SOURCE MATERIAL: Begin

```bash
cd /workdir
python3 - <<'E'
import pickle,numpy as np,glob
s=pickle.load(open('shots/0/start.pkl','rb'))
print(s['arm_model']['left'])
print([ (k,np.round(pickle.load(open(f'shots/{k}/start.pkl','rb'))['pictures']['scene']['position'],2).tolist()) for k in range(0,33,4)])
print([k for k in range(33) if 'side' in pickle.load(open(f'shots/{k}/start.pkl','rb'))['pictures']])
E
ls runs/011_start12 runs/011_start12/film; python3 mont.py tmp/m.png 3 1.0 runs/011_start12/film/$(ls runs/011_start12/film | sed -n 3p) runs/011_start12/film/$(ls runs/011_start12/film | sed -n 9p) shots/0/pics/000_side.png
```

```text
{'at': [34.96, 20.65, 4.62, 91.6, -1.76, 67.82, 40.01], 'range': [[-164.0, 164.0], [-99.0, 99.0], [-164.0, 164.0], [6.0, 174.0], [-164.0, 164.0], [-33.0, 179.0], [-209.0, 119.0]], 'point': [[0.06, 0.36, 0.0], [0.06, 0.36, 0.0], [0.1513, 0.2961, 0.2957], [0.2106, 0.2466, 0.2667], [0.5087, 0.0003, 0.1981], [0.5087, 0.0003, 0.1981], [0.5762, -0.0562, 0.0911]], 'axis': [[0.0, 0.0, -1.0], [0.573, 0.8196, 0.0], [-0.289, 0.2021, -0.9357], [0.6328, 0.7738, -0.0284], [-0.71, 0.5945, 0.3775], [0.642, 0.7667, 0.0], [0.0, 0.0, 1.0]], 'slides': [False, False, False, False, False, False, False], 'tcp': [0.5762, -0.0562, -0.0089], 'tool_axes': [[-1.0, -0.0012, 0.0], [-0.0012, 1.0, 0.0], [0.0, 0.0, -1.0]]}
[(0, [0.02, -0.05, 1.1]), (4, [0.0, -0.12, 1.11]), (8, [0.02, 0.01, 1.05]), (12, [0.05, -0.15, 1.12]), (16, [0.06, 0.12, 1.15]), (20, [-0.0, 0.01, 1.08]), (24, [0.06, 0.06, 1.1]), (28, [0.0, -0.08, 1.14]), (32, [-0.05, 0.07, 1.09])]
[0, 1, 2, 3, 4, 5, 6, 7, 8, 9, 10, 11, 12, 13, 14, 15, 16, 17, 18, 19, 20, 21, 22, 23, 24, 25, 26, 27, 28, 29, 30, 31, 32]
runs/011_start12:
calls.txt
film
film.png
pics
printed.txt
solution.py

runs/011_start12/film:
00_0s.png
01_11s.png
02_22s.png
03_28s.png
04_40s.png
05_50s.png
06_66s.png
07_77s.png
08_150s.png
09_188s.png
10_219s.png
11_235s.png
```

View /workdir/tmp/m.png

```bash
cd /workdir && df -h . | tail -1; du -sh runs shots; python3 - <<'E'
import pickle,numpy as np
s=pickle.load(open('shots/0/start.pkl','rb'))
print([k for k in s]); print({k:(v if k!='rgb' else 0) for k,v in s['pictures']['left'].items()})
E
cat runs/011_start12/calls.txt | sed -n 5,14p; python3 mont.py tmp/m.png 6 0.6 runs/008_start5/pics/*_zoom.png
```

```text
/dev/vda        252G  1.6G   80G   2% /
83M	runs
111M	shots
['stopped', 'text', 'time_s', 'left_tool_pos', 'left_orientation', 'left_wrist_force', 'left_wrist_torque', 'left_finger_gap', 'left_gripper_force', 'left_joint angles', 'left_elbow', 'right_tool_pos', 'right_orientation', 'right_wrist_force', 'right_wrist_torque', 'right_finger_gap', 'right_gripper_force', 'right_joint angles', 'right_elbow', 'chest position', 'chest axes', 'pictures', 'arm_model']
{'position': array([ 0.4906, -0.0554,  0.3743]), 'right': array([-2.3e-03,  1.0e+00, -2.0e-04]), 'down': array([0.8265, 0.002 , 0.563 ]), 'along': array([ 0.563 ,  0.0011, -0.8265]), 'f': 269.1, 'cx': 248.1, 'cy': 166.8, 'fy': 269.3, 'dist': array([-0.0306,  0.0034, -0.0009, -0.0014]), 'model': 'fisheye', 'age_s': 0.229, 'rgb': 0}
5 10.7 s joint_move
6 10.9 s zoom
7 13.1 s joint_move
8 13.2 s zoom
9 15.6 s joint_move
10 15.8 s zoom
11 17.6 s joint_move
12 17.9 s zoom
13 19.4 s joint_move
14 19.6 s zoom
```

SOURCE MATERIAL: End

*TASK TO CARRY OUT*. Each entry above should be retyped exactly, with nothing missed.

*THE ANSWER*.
```bash
cd /workdir
python3 - <<'E'
import pickle,numpy as np,glob
s=pickle.load(open('shots/0/start.pkl','rb'))
print(s['arm_model']['left'])
print([ (k,np.round(pickle.load(open(f'shots/{k}/start.pkl','rb'))['pictures']['scene']['position'],2).tolist()) for k in range(0,33,4)])
print([k for k in range(33) if 'side' in pickle.load(open(f'shots/{k}/start.pkl','rb'))['pictures']])
E
ls runs/011_start12 runs/011_start12/film; python3 mont.py tmp/m.png 3 1.0 runs/011_start12/film/$(ls runs/011_start12/film | sed -n 3p) runs/011_start12/film/$(ls runs/011_start12/film | sed -n 9p) shots/0/pics/000_side.png
```

```text
{'at': [34.96, 20.65, 4.62, 91.6, -1.76, 67.82, 40.01], 'range': [[-164.0, 164.0], [-99.0, 99.0], [-164.0, 164.0], [6.0, 174.0], [-164.0, 164.0], [-33.0, 179.0], [-209.0, 119.0]], 'point': [[0.06, 0.36, 0.0], [0.06, 0.36, 0.0], [0.1513, 0.2961, 0.2957], [0.2106, 0.2466, 0.2667], [0.5087, 0.0003, 0.1981], [0.5087, 0.0003, 0.1981], [0.5762, -0.0562, 0.0911]], 'axis': [[0.0, 0.0, -1.0], [0.573, 0.8196, 0.0], [-0.289, 0.2021, -0.9357], [0.6328, 0.7738, -0.0284], [-0.71, 0.5945, 0.3775], [0.642, 0.7667, 0.0], [0.0, 0.0, 1.0]], 'slides': [False, False, False, False, False, False, False], 'tcp': [0.5762, -0.0562, -0.0089], 'tool_axes': [[-1.0, -0.0012, 0.0], [-0.0012, 1.0, 0.0], [0.0, 0.0, -1.0]]}
[(0, [0.02, -0.05, 1.1]), (4, [0.0, -0.12, 1.11]), (8, [0.02, 0.01, 1.05]), (12, [0.05, -0.15, 1.12]), (16, [0.06, 0.12, 1.15]), (20, [-0.0, 0.01, 1.08]), (24, [0.06, 0.06, 1.1]), (28, [0.0, -0.08, 1.14]), (32, [-0.05, 0.07, 1.09])]
[0, 1, 2, 3, 4, 5, 6, 7, 8, 9, 10, 11, 12, 13, 14, 15, 16, 17, 18, 19, 20, 21, 22, 23, 24, 25, 26, 27, 28, 29, 30, 31, 32]
runs/011_start12:
calls.txt
film
film.png
pics
printed.txt
solution.py

runs/011_start12/film:
00_0s.png
01_11s.png
02_22s.png
03_28s.png
04_40s.png
05_50s.png
06_66s.png
07_77s.png
08_150s.png
09_188s.png
10_219s.png
11_235s.png
```

View /workdir/tmp/m.png

```bash
cd /workdir && df -h . | tail -1; du -sh runs shots; python3 - <<'E'
import pickle,numpy as np
s=pickle.load(open('shots/0/start.pkl','rb'))
print([k for k in s]); print({k:(v if k!='rgb' else 0) for k,v in s['pictures']['left'].items()})
E
cat runs/011_start12/calls.txt | sed -n 5,14p; python3 mont.py tmp/m.png 6 0.6 runs/008_start5/pics/*_zoom.png
```

```text
/dev/vda        252G  1.6G   80G   2% /
83M	runs
111M	shots
['stopped', 'text', 'time_s', 'left_tool_pos', 'left_orientation', 'left_wrist_force', 'left_wrist_torque', 'left_finger_gap', 'left_gripper_force', 'left_joint angles', 'left_elbow', 'right_tool_pos', 'right_orientation', 'right_wrist_force', 'right_wrist_torque', 'right_finger_gap', 'right_gripper_force', 'right_joint angles', 'right_elbow', 'chest position', 'chest axes', 'pictures', 'arm_model']
{'position': array([ 0.4906, -0.0554,  0.3743]), 'right': array([-2.3e-03,  1.0e+00, -2.0e-04]), 'down': array([0.8265, 0.002 , 0.563 ]), 'along': array([ 0.563 ,  0.0011, -0.8265]), 'f': 269.1, 'cx': 248.1, 'cy': 166.8, 'fy': 269.3, 'dist': array([-0.0306,  0.0034, -0.0009, -0.0014]), 'model': 'fisheye', 'age_s': 0.229, 'rgb': 0}
5 10.7 s joint_move
6 10.9 s zoom
7 13.1 s joint_move
8 13.2 s zoom
9 15.6 s joint_move
10 15.8 s zoom
11 17.6 s joint_move
12 17.9 s zoom
13 19.4 s joint_move
14 19.6 s zoom
```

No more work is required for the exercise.